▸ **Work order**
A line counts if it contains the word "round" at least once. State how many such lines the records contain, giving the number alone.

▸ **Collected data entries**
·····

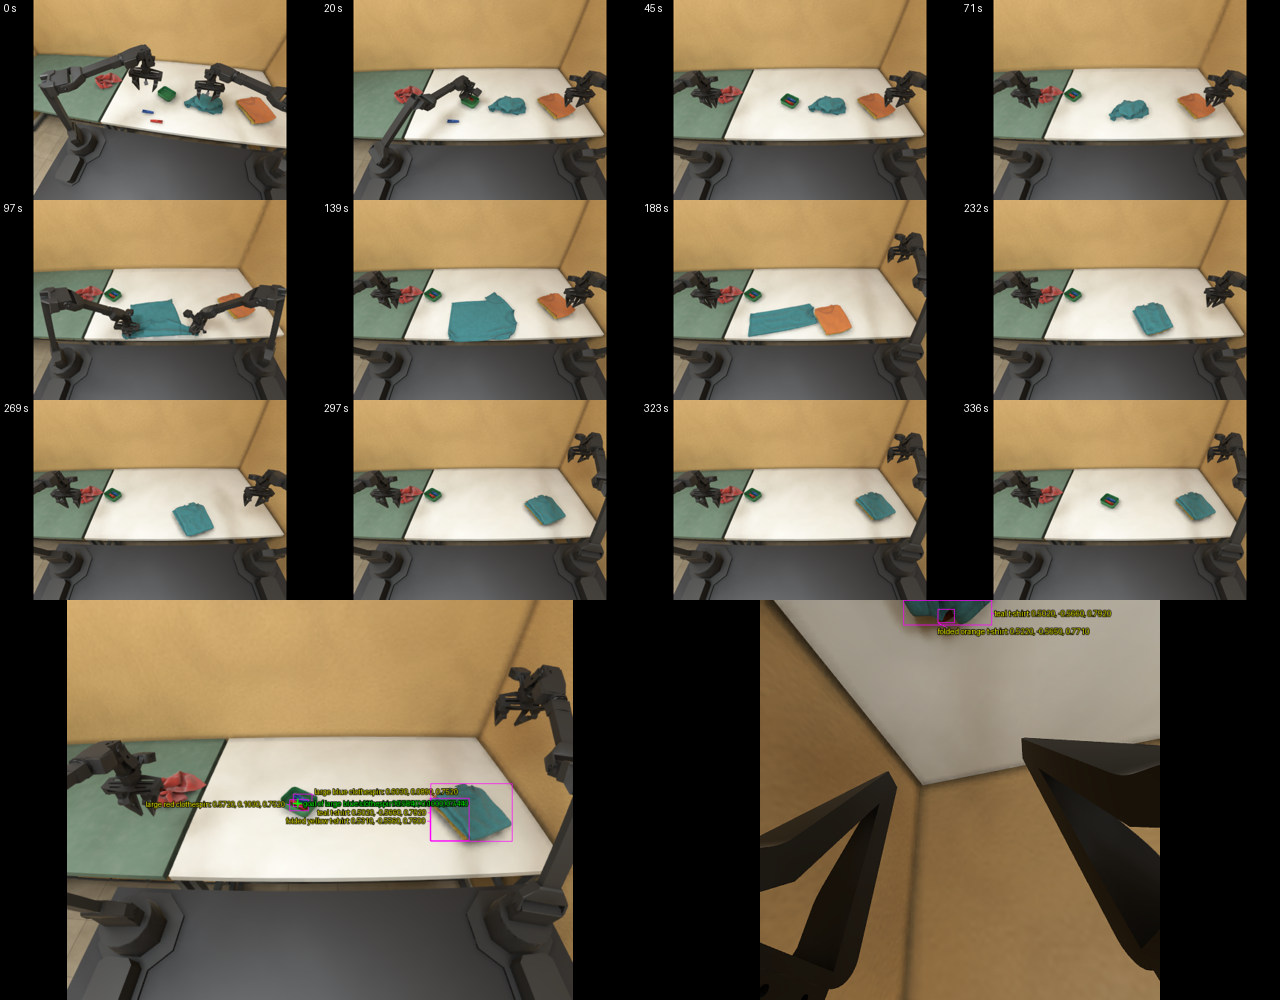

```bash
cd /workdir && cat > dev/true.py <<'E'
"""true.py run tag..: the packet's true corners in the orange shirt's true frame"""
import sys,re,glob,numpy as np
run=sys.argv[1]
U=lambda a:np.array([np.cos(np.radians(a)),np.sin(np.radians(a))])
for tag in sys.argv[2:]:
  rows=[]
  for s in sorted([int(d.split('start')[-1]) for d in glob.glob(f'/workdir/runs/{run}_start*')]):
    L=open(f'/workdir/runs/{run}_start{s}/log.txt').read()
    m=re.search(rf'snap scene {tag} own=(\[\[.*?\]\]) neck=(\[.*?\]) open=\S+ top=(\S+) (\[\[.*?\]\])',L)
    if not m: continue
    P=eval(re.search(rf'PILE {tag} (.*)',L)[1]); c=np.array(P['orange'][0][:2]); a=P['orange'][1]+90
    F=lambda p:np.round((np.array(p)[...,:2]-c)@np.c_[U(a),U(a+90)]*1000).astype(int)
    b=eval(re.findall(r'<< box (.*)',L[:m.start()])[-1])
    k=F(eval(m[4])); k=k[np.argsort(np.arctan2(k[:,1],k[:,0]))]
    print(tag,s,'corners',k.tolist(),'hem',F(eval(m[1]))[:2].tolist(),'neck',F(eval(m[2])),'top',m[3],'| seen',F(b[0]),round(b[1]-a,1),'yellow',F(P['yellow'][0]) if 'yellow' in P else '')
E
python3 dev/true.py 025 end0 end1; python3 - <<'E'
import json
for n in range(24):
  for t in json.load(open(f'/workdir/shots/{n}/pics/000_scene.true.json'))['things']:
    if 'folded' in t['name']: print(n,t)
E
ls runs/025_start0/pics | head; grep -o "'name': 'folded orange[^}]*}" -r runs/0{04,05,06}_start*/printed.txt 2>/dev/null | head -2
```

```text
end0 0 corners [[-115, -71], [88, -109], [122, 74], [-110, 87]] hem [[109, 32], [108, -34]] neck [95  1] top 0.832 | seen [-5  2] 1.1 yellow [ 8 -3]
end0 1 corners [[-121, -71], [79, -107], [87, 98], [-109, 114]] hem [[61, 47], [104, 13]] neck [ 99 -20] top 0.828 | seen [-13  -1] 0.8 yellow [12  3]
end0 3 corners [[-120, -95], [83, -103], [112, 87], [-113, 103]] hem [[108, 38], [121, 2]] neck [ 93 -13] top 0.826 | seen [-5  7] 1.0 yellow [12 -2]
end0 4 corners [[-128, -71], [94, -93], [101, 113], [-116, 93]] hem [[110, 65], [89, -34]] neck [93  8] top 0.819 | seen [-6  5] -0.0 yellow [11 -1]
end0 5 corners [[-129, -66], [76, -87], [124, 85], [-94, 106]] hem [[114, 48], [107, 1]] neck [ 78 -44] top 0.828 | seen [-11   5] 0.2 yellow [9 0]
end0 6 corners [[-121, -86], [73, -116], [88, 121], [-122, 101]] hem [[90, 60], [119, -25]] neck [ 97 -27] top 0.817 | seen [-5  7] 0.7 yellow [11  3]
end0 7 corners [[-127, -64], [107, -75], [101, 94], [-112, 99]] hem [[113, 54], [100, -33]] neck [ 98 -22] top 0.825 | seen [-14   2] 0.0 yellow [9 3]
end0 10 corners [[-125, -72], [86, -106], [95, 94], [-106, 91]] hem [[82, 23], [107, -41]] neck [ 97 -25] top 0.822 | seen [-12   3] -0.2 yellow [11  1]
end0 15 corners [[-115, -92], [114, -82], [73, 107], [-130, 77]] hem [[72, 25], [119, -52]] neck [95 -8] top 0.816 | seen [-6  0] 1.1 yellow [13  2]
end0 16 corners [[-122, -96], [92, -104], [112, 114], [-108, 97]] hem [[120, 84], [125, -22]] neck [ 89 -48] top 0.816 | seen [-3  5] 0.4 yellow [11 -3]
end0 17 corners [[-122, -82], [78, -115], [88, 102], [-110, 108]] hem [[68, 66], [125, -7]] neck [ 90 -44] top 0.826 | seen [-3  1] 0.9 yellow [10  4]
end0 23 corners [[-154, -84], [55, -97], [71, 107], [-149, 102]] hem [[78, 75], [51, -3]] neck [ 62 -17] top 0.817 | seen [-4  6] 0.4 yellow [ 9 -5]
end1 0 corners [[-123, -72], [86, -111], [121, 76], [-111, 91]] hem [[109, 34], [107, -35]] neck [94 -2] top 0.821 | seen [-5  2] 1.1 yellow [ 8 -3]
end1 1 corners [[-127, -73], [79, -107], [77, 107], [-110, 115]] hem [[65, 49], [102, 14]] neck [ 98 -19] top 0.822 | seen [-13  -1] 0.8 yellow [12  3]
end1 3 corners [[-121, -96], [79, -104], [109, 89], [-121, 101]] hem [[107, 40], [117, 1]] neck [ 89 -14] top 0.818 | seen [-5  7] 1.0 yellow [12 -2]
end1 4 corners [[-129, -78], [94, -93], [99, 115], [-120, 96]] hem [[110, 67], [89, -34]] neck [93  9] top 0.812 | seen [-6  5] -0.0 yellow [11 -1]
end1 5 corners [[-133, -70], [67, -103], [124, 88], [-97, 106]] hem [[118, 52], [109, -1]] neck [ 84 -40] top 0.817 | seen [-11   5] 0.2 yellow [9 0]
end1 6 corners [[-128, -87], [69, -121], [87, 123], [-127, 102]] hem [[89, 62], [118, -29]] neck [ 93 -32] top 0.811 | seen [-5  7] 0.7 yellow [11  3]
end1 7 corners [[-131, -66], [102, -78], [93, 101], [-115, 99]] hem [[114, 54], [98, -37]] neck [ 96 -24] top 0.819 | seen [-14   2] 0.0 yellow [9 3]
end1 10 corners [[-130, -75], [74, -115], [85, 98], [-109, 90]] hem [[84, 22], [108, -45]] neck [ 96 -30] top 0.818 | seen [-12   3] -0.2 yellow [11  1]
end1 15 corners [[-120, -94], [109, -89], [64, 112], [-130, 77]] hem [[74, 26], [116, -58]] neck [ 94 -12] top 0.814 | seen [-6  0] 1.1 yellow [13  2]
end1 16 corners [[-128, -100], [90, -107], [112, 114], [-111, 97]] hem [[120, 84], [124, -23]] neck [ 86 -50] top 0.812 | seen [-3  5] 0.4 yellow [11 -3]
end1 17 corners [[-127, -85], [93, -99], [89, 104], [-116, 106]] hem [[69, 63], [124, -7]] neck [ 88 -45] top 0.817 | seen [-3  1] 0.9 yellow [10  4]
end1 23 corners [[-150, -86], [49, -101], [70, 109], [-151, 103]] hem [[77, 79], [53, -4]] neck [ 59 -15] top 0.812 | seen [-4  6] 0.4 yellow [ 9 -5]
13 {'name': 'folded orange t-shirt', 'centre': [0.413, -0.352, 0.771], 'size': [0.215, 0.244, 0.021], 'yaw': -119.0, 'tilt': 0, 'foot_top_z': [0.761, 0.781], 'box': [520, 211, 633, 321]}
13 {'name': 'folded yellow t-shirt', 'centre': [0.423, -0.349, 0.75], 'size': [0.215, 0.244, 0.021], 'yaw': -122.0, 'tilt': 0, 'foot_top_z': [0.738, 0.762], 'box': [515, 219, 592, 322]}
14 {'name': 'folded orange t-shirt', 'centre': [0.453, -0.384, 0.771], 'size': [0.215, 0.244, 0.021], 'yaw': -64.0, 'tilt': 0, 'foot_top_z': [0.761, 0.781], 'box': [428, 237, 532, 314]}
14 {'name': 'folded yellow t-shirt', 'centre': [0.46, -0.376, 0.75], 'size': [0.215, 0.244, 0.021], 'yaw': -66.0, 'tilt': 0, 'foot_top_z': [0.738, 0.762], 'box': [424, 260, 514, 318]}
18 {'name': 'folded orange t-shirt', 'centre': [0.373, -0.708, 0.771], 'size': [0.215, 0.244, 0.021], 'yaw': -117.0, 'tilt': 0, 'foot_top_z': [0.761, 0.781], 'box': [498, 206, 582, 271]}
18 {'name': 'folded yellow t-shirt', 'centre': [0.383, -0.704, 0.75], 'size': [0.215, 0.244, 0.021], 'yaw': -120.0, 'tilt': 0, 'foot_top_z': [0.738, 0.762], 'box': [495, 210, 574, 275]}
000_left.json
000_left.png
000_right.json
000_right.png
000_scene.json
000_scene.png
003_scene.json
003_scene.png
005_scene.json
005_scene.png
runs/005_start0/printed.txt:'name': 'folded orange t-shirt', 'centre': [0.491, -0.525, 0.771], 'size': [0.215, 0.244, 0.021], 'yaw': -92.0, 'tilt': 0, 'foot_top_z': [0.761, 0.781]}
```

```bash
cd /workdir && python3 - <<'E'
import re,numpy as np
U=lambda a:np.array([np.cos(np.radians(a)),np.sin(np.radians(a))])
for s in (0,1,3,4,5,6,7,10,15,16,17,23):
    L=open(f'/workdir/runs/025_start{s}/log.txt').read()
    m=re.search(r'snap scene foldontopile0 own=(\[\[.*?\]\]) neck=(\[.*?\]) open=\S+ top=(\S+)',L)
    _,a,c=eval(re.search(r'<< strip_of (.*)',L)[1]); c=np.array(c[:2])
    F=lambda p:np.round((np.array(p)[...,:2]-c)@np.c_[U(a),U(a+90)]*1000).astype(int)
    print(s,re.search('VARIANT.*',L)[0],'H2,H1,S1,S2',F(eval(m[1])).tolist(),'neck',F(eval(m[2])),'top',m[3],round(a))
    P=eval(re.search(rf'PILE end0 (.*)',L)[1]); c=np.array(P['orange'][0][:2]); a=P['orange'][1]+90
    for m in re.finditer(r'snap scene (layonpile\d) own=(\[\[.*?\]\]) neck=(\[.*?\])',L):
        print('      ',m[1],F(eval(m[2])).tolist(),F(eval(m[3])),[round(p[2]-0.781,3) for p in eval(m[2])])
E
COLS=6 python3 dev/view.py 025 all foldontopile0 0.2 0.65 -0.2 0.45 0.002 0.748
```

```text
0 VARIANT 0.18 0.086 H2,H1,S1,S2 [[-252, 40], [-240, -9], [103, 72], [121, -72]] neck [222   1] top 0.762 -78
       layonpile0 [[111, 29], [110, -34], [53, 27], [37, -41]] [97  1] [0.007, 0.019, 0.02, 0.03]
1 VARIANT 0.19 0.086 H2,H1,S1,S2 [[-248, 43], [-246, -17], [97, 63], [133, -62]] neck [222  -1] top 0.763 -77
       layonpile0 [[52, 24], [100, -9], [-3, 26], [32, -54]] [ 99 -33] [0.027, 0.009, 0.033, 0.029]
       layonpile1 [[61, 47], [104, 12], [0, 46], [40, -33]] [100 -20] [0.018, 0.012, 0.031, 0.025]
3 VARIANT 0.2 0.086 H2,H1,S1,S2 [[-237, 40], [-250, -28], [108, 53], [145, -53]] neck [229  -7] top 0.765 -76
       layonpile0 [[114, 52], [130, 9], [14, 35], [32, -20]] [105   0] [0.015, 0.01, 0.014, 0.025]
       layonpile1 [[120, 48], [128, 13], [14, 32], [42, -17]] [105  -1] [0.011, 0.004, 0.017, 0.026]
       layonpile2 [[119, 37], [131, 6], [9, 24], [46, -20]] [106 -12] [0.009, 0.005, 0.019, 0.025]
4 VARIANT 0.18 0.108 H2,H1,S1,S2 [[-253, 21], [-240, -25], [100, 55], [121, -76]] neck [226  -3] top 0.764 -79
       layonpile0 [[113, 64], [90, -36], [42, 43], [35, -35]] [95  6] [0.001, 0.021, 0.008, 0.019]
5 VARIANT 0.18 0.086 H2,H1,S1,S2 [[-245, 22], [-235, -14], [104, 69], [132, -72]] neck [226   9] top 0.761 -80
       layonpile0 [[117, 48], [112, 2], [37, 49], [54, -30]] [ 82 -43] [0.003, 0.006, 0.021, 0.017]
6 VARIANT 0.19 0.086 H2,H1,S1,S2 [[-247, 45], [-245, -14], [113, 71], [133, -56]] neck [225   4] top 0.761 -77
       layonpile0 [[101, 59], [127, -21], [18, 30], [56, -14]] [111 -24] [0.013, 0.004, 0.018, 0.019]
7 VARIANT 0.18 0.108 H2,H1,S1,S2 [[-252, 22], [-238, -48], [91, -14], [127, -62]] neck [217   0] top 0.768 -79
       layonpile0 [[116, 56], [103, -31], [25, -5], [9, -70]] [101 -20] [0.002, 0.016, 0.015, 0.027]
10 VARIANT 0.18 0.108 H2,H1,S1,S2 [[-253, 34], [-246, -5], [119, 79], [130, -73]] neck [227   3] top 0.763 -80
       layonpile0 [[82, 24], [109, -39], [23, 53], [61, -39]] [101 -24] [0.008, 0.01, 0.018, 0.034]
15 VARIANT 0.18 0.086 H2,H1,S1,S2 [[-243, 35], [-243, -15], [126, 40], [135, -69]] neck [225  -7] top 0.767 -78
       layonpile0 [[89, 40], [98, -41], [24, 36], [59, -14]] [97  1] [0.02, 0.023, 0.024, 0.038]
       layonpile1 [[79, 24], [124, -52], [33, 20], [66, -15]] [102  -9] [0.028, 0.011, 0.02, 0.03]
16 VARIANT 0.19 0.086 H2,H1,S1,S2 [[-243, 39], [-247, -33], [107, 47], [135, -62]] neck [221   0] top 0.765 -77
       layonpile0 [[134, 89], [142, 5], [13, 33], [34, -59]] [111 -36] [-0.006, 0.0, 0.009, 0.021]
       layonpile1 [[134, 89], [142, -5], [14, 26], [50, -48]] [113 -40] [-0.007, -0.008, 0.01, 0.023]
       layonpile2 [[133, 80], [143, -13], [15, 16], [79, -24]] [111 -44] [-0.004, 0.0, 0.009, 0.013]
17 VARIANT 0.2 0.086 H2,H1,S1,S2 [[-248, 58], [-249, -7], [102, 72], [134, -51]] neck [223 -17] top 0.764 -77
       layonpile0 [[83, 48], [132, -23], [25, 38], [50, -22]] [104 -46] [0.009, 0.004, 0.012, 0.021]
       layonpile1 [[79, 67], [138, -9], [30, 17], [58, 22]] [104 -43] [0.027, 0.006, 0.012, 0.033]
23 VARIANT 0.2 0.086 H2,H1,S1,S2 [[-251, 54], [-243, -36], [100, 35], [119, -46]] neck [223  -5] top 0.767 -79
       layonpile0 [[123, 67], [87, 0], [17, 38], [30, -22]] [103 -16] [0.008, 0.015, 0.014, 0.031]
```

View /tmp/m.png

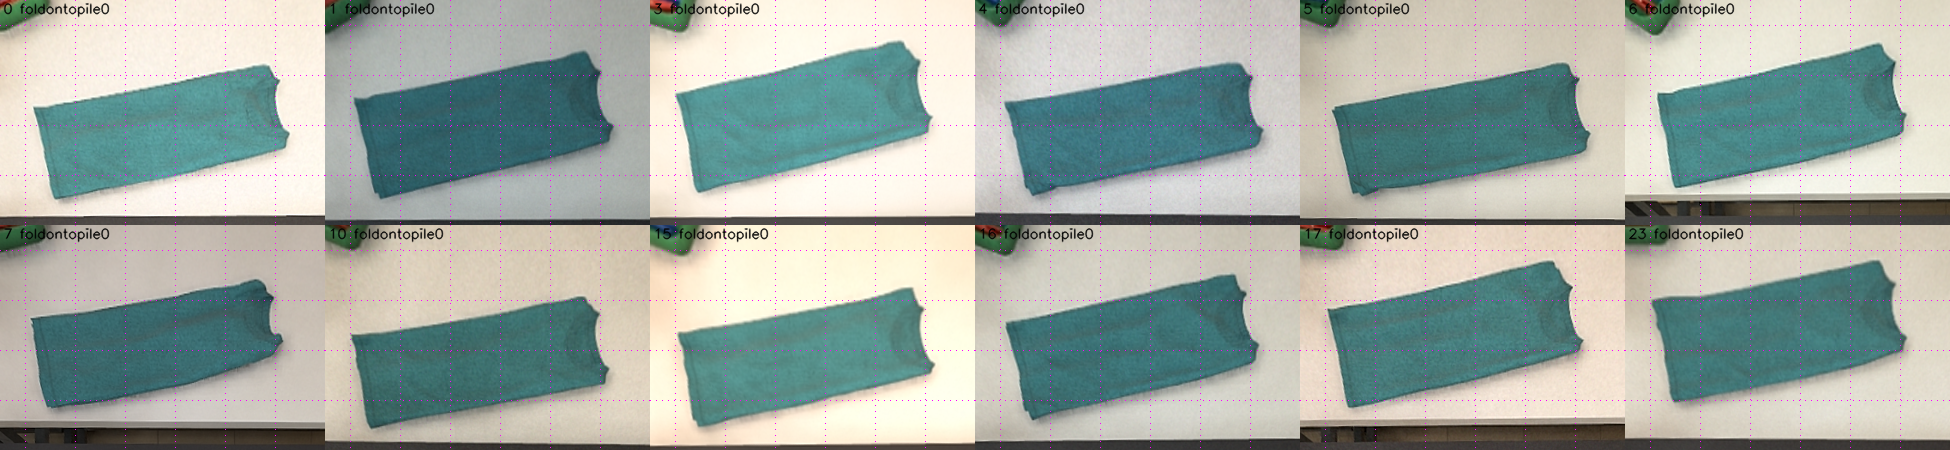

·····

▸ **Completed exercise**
5